New Telegraph

World Bank to FG: End border closure to curb inflation

The World Bank has advised the Federal Government to consider reopening the country’s land borders as part of measures to limit inflation, a move the bank said will help boost investor confidence.

 

The World Bank stated this in a presentation titled, “Nigeria in the time of COVID- 19: Rising to the Challenge,” made at a webinar organized by the Africa Institute for Leadership and Public Administration (AILPA).
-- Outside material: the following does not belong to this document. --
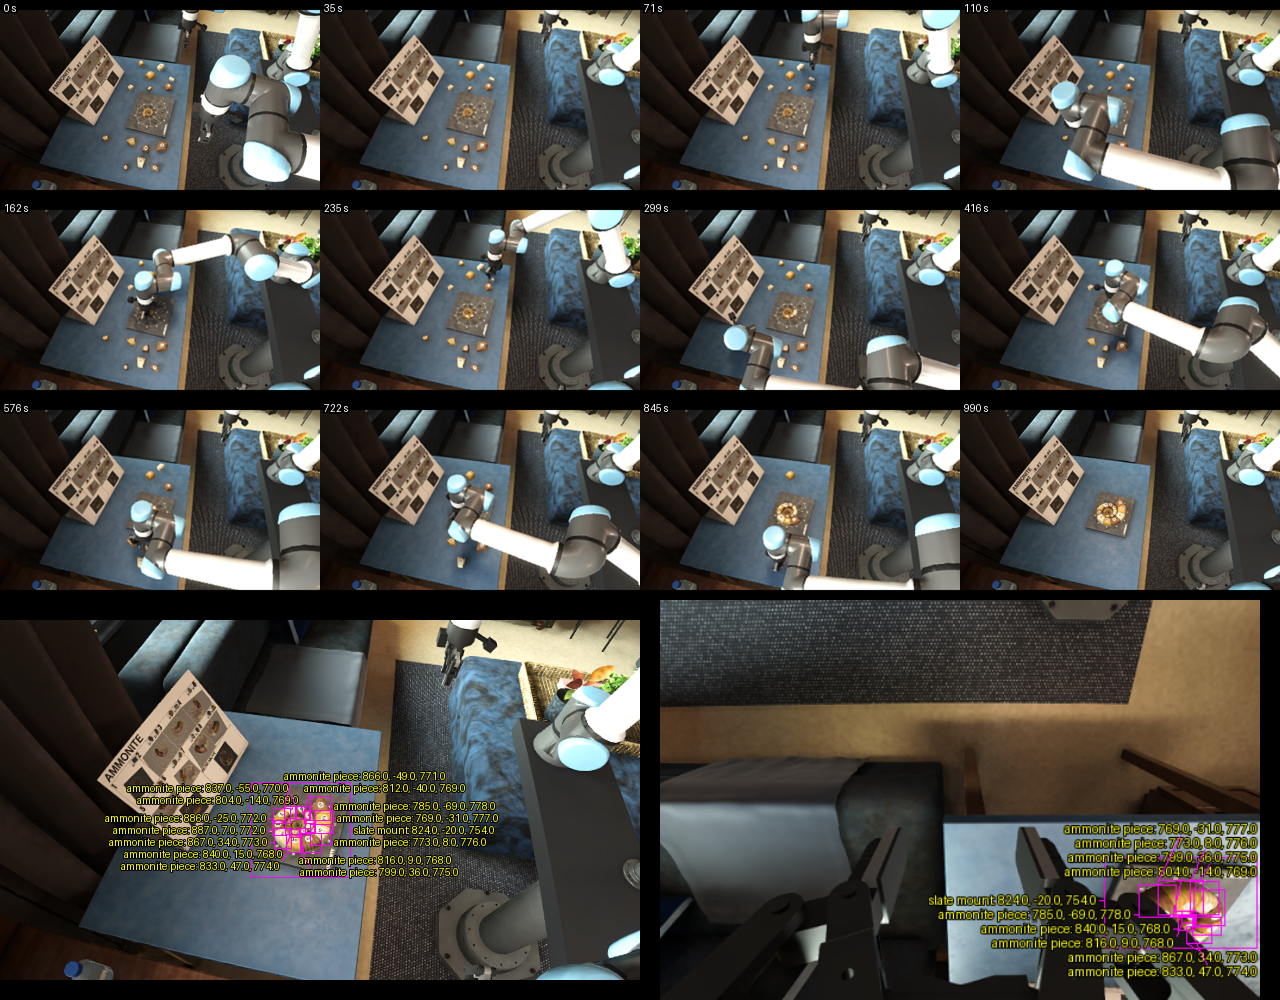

Citing the need to tackle proliferation of arms, smuggling and other illicit transborder activities, the Federal Government had, on August 20 last year, closed the country’s land borders with neighbouring countries.

 

However, in its AILPA presentation obtained by New Telegraph yesterday, the World Bank listed the reopening of the land borders among what it described as, “medium-term options (6-15months),” that will help enhance macroeconomic management in the country given the devastating impact of the coronavirus (COVID-19) crisis.

 

According to the World Bank, although the coronavirus pandemic is an unprecedented crisis, which could lead to Nigeria experiencing “potentially the most severe downturn in four decades…even if the outbreak is contained,” it also presents the country with a, “unique opportunity” to lay the foundations for sustainable recovery and growth.

 

Apart from focusing on measures to contain the pandemic and preparing for a “more severe outbreak,” the Federal Government, the Bretton Woods institution said, should also concentrate on enhancing macroeconomic management, safeguarding and mobilizing revenues and “reprioritizing public spending to protect critical development expenditures.”

 

In addition, it recommended “supporting economic activity and providing relief for poor and vulnerable communities.”

 

Specifically, the World Bank recommended that in order to bolster macroeconomic management and boost investor confidence, the country should, in the near term (3 to 6 months), adopt measures such as: Unifying exchange rates into a single window and increasing exchange rate flexibility now, “before foreign exchange reserves are further depleted and pressures mount for a much larger and disruptive devaluation that would hurt the poor”; ensuring clear separation and improved coordination of fiscal, financial, and monetary policies; defining measures for rescheduling and restructuring the loans of borrowers affected by the pandemic; increasing monitoring of bank assets and the effectiveness of temporary forbearance and easing  oreign exchange restrictions to limit inflationary pressures and increase supply of food and key staples.

 

It further suggested that for the medium term (6 to 15 months), Nigeria should: “Refocus management of monetary policy toward the primary objective of price stability; phase out land border closures to limit inflation and direct private sector development to more competitive ends; continue making management of public debt more transparent; review regulations that affect bank recovery and resolution planning and review prudential requirements related to bank sales of non-performing loans to AMCON and similar companies to transparently streamline the process for efficient resolution of nonperforming loans.”

 

Equally, the bank advised that in the near term, Nigeria should: “Ensure business continuity of revenue collecting agencies and facilitate tax payments through online platforms; enhance the collection of oil and gas revenues and communicate a clear timeline for repayment of non-oil tax  relief measures at both federal and subnational tiers of government and increase the transparency of oil and gas revenue reporting through regular publication of financial reports audited financial statements to formulate the reform agenda.”

 

According to the World Bank, after the coronavirus crisis is over, Nigeria should accelerate domestic revenue mobilization reforms, including reviewing and eliminating revenueleaking incentives, adjusting excise duties from items, such as alcohol, cigarettes and fuel and introducing, “measures to counter international tax avoidance by amending the international tax rules related to corporate and personal income taxes, VAT, and capital gains taxes.”

 

It also advised that the country should enhance oil-revenue remittances by managing unbudgeted deductions and underpayments by NNPC as well as introducing new petroleum industry legislation to “safeguard oil revenues and strengthen the management, governance, and competitiveness of the oil sector.”